Píldora postcoital

La incorrectamente llamada píldora postcoital (en realidad se administran un mínimo de dos píldoras), tiene como principio activo el levonorgestrel y está comercializada en España con el nombre de NorLevo, con la indicación de anticonceptivo de emergencia dentro de las 72 horas siguientes a haber mantenido relaciones sexuales sin protección o al fallo de un método anticonceptivo.

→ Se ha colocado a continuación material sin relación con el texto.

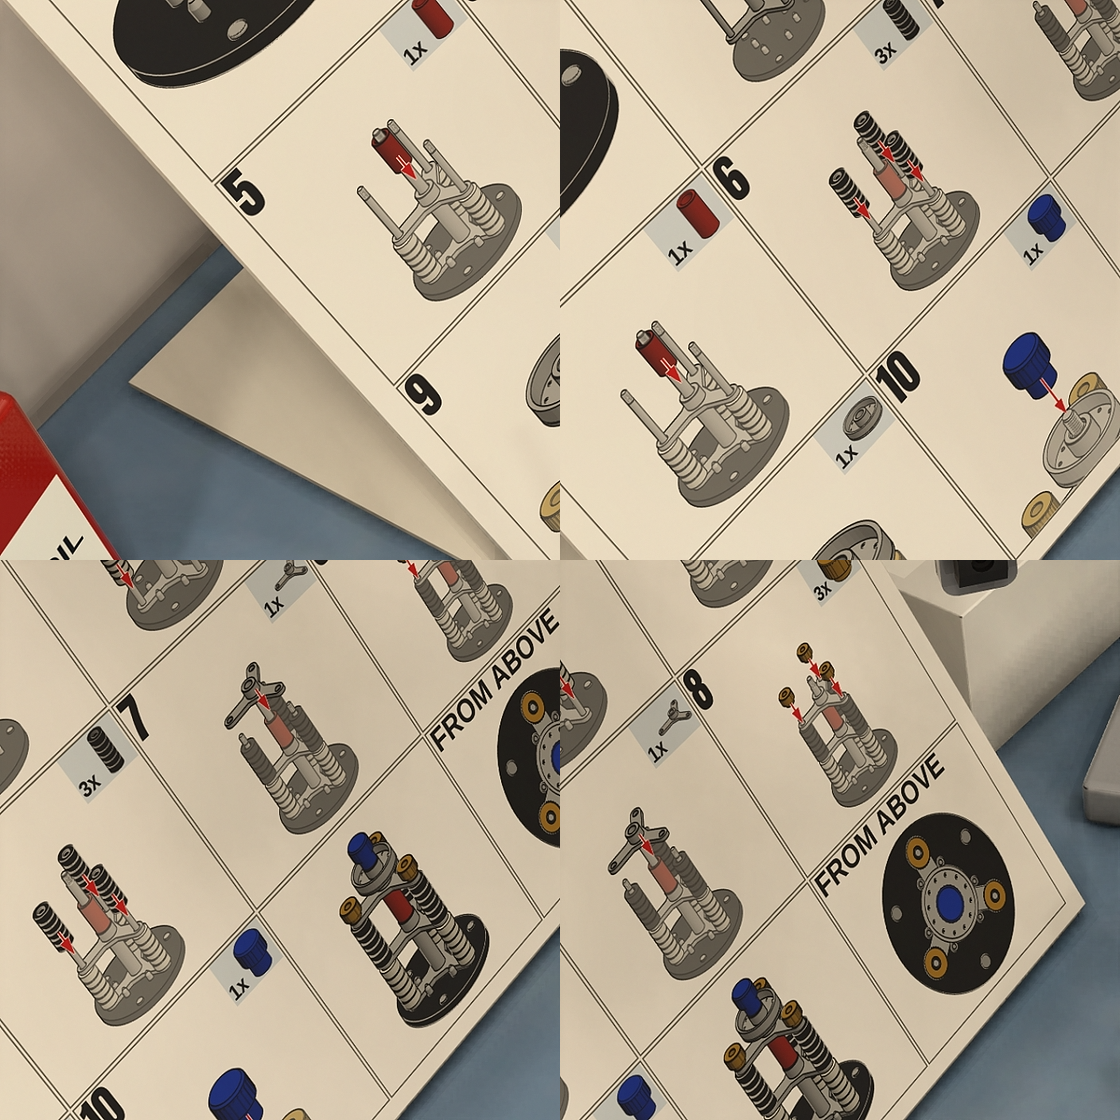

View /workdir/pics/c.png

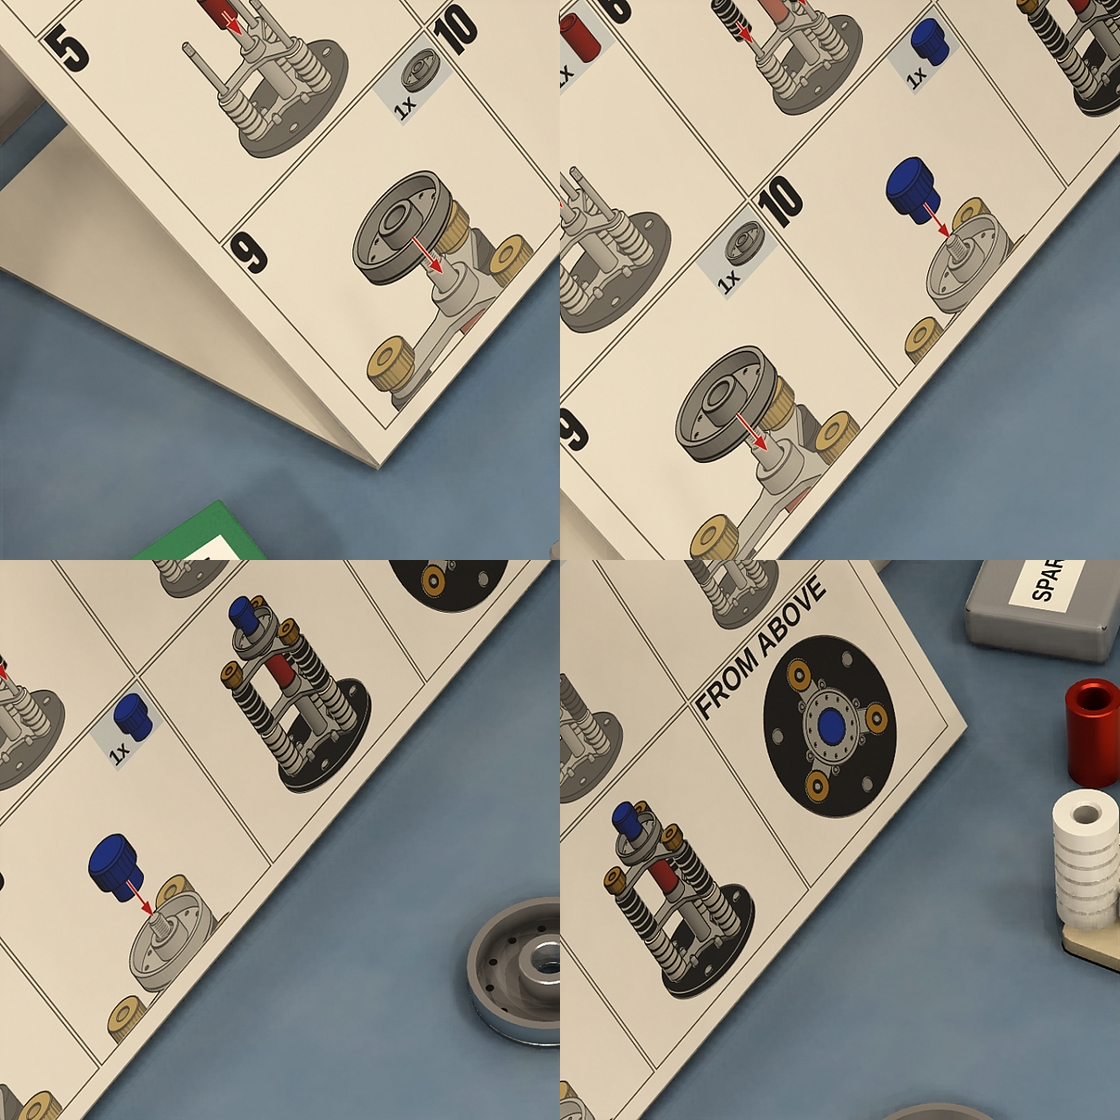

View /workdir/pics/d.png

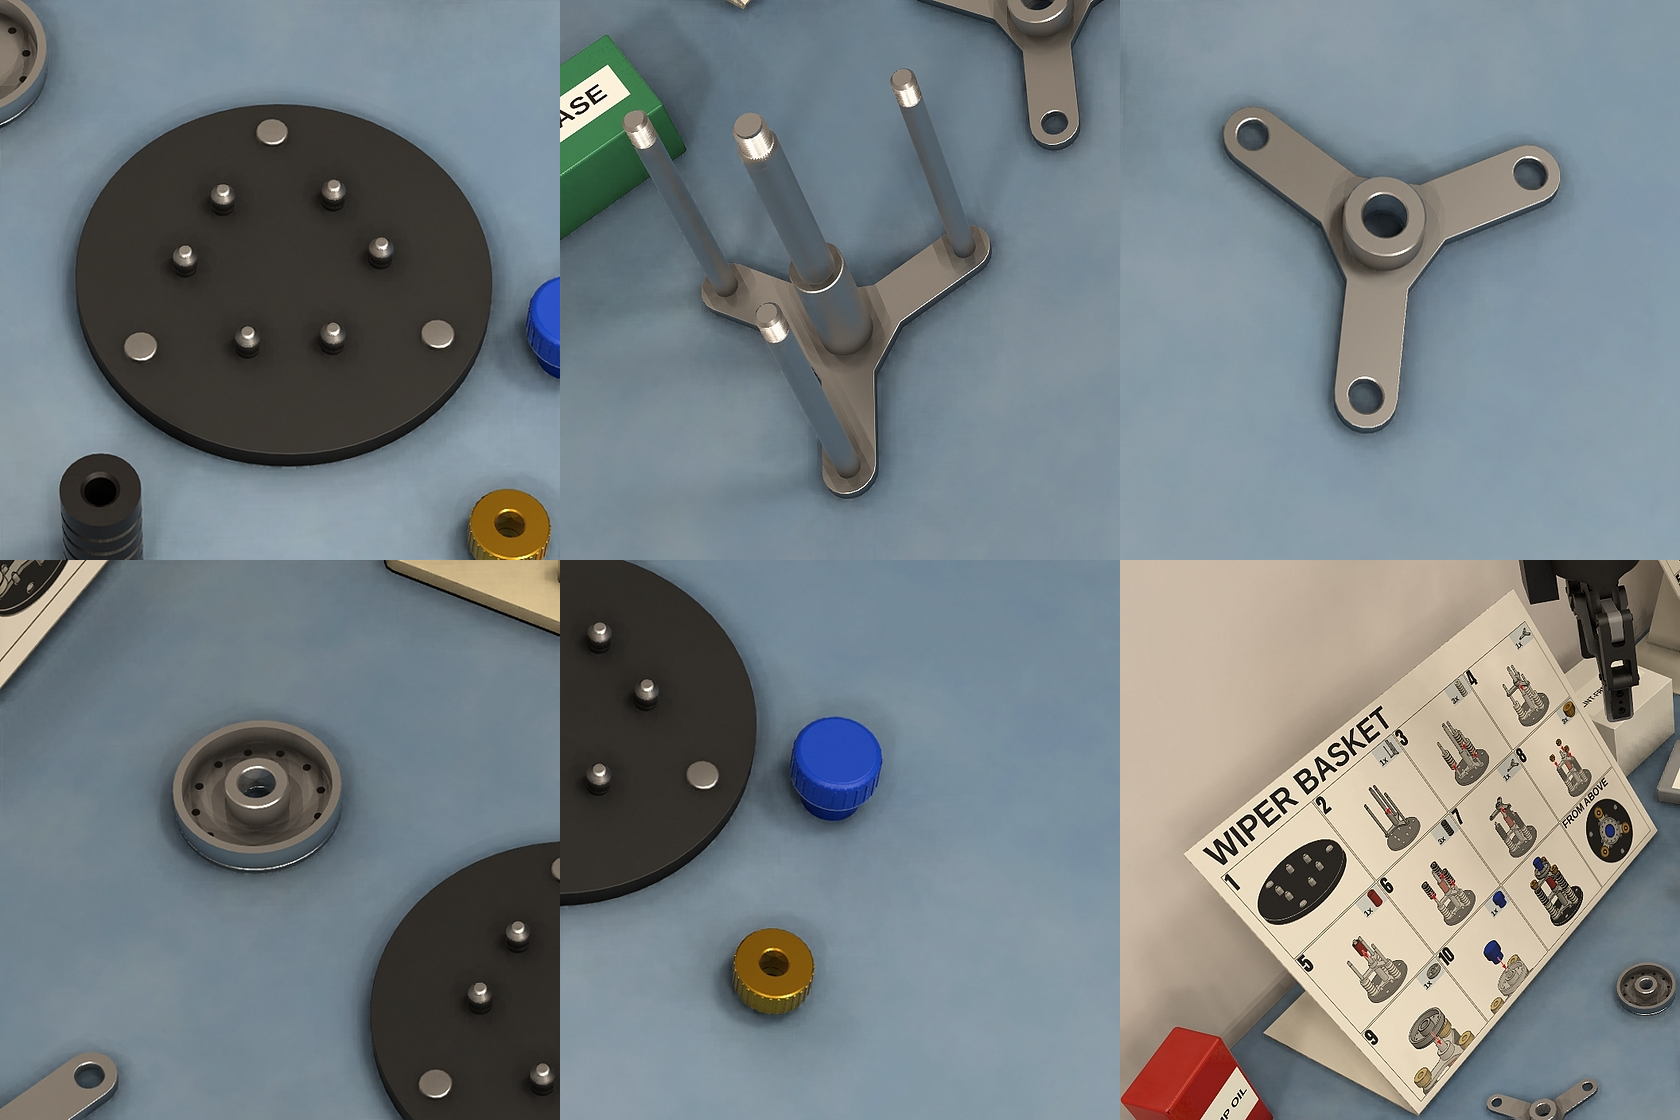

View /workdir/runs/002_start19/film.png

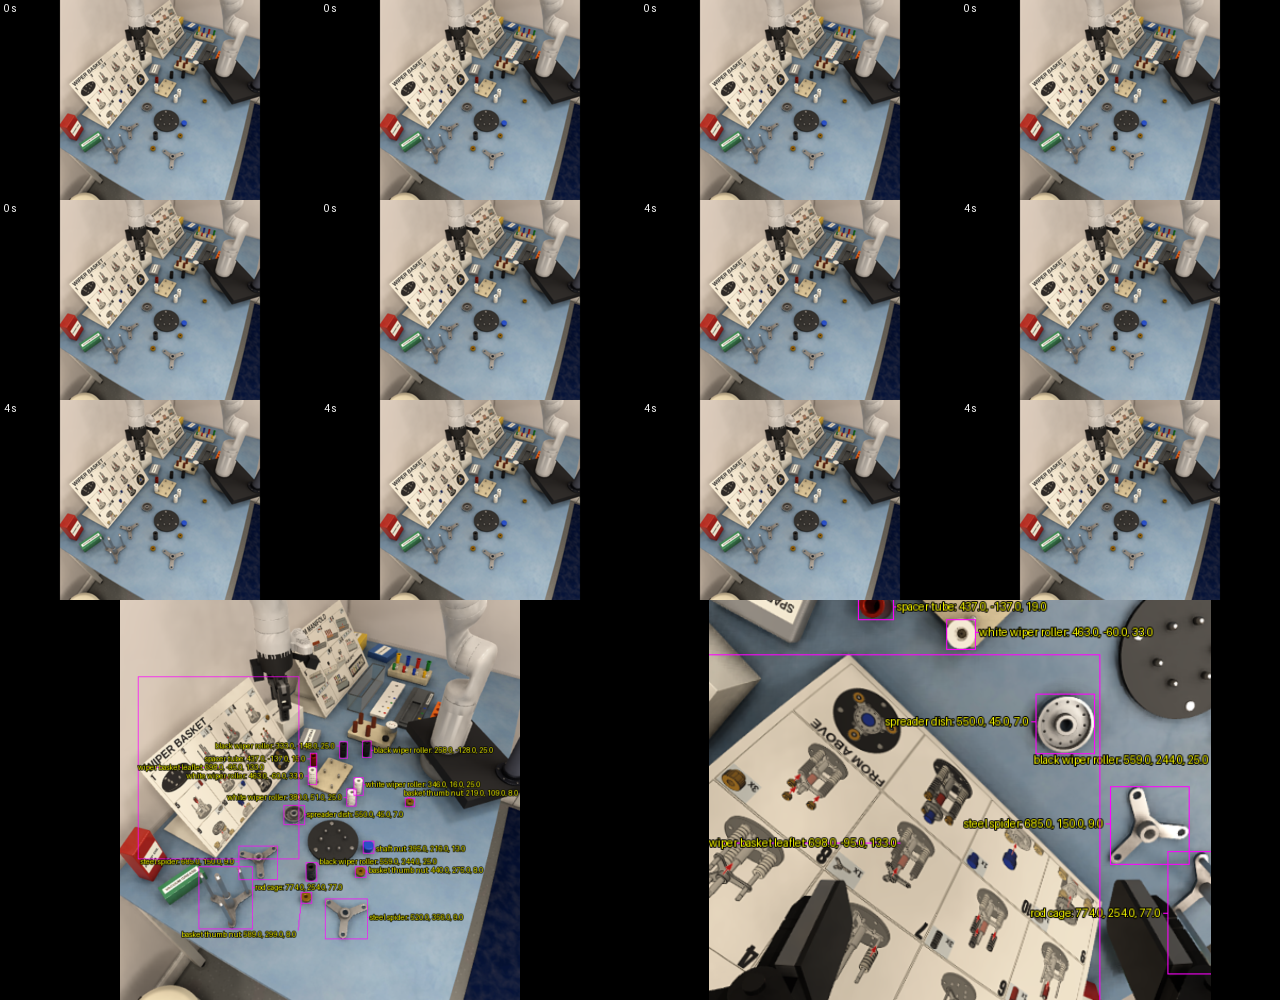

Se trata de un fármaco que, contrariamente a lo que algunos de modo erróneo pudieran creer, no es un auténtico anticonceptivo, pues no trata de preparar a la mujer para evitar la fecundación. Es un «contraceptivo», pues trata de impedir el desarrollo de una concepción ya realizada. En atención a sus características de acción antiimplantatoria del óvulo fecundado y de la consiguiente expulsión del mismo es un fármaco que sirve para acabar con la vida incipiente de un ser humano en los momentos iniciales de su desarrollo biológico. Esta afirmación, quizás escandalizante para algunos, sólo puede ser actualmente malinterpretada desde la ignorancia, ya que el estudio publicado en Nature por la Dra. Zernicka Goetz (4 Jul 2002) ha acabado definitivamente con el viejo concepto de que la diferenciación celular sólo comenzaba a partir de la implantación, estando ahora demostrado que el cigoto se comporta como un organismo vivo inductor de su propia diferenciación y desarrollo desde la primera división celular. Por ello, clarificando términos, la píldora postcoital debe incluirse en el grupo de los métodos abortivos.

En España, actualmente, este fármaco se reparte gratuitamente en algunas comunidades autónomas (Andalucía, Baleares, Cataluña, Madrid…) y la Ministra de Sanidad anunció ya en Octubre de 2004 que se está estudiando su gratuidad para toda España, contemplándose la posibilidad de venderla sin receta en las oficinas de Farmacia. Sin embargo, en Inglaterra, se ha demostrado ya que esta píldora postcoital es ineficaz para los objetivos perseguidos (reducir el número de embarazos no deseados) ya que con su uso parecen asumirse más riesgos en las relaciones sexuales, trivializándose las relaciones sexuales que, como decía alguien tan poco sospechoso de «fácil moralina» como Ghandi, siempre deberían ser relaciones responsables.

Adicionalmente, es de esperar que la distribución de esta píldora entre los jóvenes y niñas desde los 13 años, de forma gratuita, tal como se ha planificado en Madrid, y sin conocimiento de los padres a partir de los 16 años de edad, promueva hábitos sexuales irresponsables en los adolescentes, conduciendo a la promiscuidad. ¿Alguien espera lo contrario?.

De hecho, también en Inglaterra, estas propuestas se consideran ya un fracaso de planificación en salud, ya que no sólo han provocado que las enfermedades de transmisión sexual hayan crecido un 62% entre los jóvenes de 19 años o menos en 2002, sino que se han saldado con casi 40.000 embarazos en chicas de 15 a 17 años, según los datos de la Health Protection Agency. Por ello, en esta primavera, el gobierno británico piensa lanzar una imaginativa campaña para estimular las conductas sexuales estables y responsables de los jóvenes. Nosotros, ¿cuándo?